Hamilton reports 101 new COVID-19 cases over the weekend
Public health reported 101 new COVID-19 cases in Hamilton over the weekend which bumped up the average number of daily cases seen over the past seven days from 28 reported on Friday to 30 as of Dec. 6.
Active cases dropped over the weekend to 231 from Friday’s reported 280.
More than 73 per cent of active cases are in people under the age of 50, while 36 per cent are under 30.
The city revealed three new outbreaks on the weekend at a pair of businesses and a group home. Public health closed two other surges that started in late November at an elementary school and a workplace.

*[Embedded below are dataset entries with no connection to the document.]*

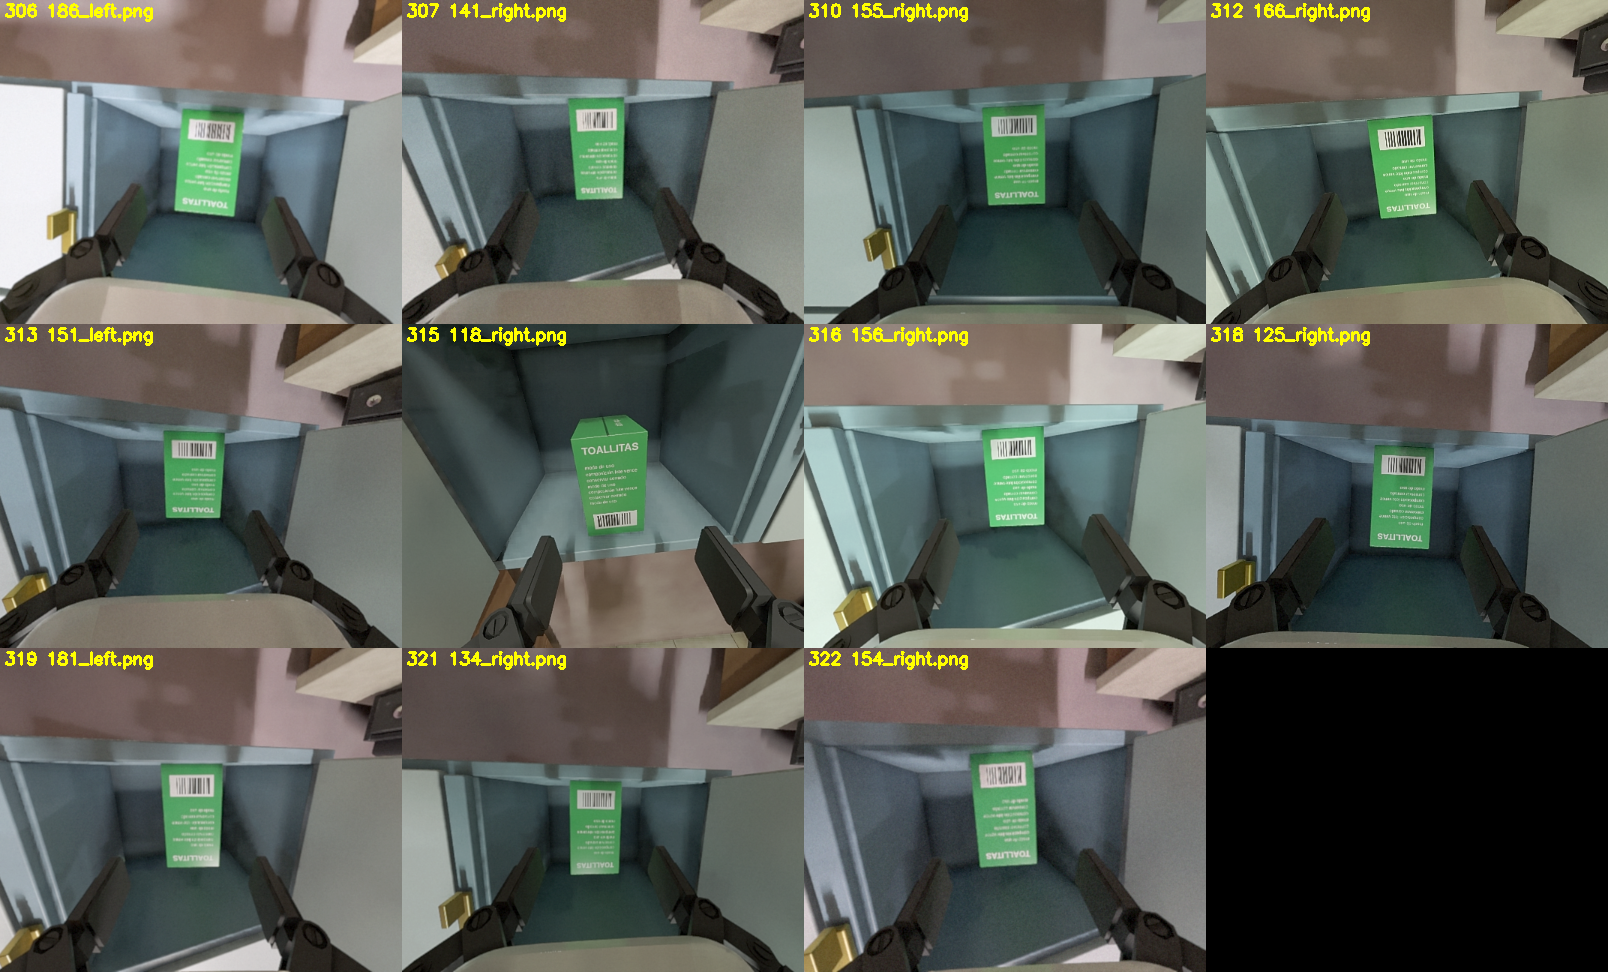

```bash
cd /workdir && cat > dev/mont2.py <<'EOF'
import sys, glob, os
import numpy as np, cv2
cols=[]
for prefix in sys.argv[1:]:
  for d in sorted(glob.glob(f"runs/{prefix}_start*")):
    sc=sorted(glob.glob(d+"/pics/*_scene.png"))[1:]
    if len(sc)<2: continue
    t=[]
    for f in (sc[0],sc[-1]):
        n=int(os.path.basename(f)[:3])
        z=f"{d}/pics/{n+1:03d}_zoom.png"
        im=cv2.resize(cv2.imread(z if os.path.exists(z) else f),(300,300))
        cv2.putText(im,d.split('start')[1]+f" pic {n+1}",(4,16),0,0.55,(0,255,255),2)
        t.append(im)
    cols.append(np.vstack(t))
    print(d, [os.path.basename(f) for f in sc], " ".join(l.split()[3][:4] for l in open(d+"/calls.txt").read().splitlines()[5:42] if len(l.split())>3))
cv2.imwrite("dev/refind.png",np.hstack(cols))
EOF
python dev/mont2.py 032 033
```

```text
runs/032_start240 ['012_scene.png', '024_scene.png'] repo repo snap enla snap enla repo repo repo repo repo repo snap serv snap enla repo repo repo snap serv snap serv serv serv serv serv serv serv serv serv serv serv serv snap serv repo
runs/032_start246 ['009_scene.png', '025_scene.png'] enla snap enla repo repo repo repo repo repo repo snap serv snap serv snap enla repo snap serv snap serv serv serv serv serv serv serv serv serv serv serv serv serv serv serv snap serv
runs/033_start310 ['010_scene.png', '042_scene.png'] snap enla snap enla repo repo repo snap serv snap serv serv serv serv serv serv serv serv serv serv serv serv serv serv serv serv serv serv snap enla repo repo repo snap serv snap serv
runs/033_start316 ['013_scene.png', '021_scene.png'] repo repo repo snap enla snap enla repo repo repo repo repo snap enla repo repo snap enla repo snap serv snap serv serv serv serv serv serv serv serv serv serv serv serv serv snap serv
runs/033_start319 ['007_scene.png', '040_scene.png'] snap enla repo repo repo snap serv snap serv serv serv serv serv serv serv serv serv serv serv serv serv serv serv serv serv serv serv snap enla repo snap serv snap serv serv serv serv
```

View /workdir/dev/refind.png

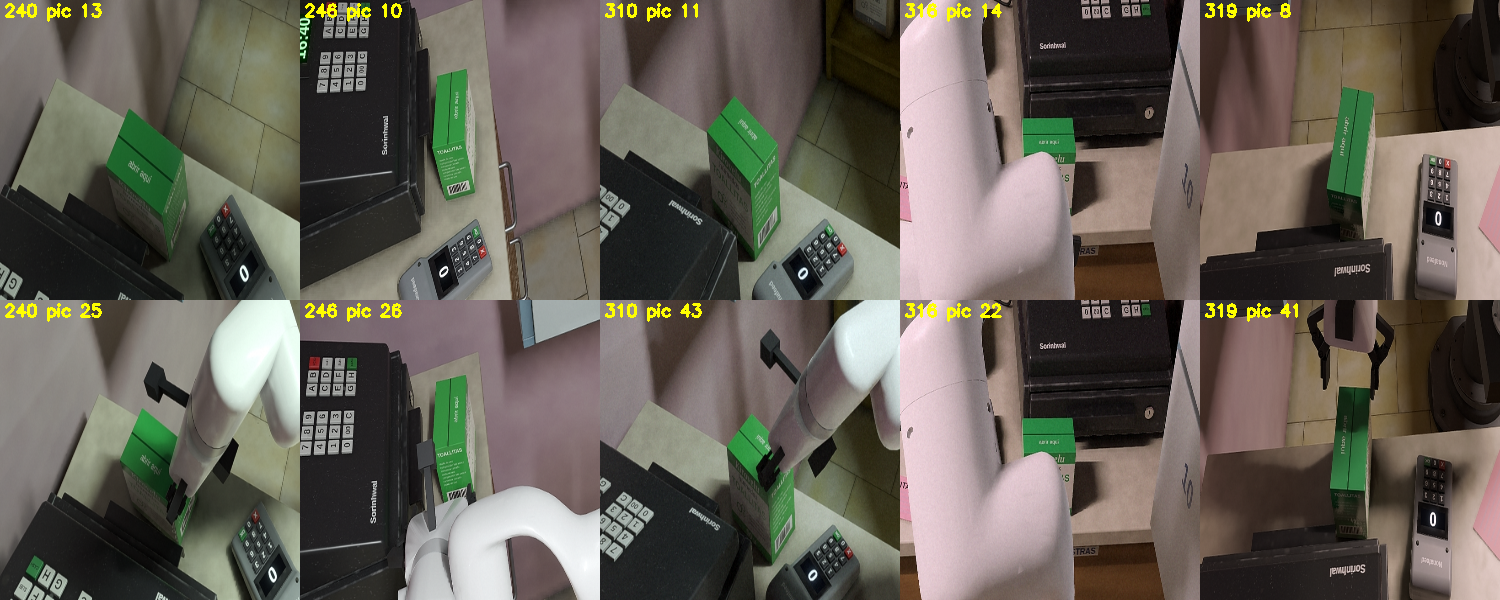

As of Monday morning there were 14 reported outbreaks involving 40 total cases in the city. Six of those are with local schools tied to 19 cases.
City health officials say schools have been producing about five cases per day since late October, with the largest incidences among those aged 5 to 11.
In the last 14 days, both public boards have reported 73 cases, with 47 among students.
Hospitals in Hamilton are reporting a combined 19 COVID-19 patients as of Monday, four more than the 15 reported on Friday.
Both St. Joe’s and Hamilton Health Sciences are averaging less than one new hospital admission each day.
Over 83.6% of eligible Hamiltonians 12-plus fully vaccinated
Hamilton’s health partners administered close to 7,800 vaccine doses over the weekend, with Friday recording the largest intake — 3,316 shots.
The city has seen about a 40-per cent increase in doses administered over the past seven days compared to the previous seven, largely due to a COVID-19 vaccine becoming available to kids aged five through 11.
As of Sunday, 83.6 per cent of eligible Hamiltonians over the age of 12 have been fully vaccinated while 86.4 per cent have had at least a single dose. The city is still behind the provincial average which has 87.3 per cent fully vaccinated, while 90 per cent have had at least one vaccine dose.
Residents aged 70 to 84 have reached the Ministry of Health’s target of 90 per cent first and second dose coverage.
Hamiltonians aged 25 to 29 represent the lowest vaccination rates of those eligible in the community at just over 73.7 per cent fully vaccinated.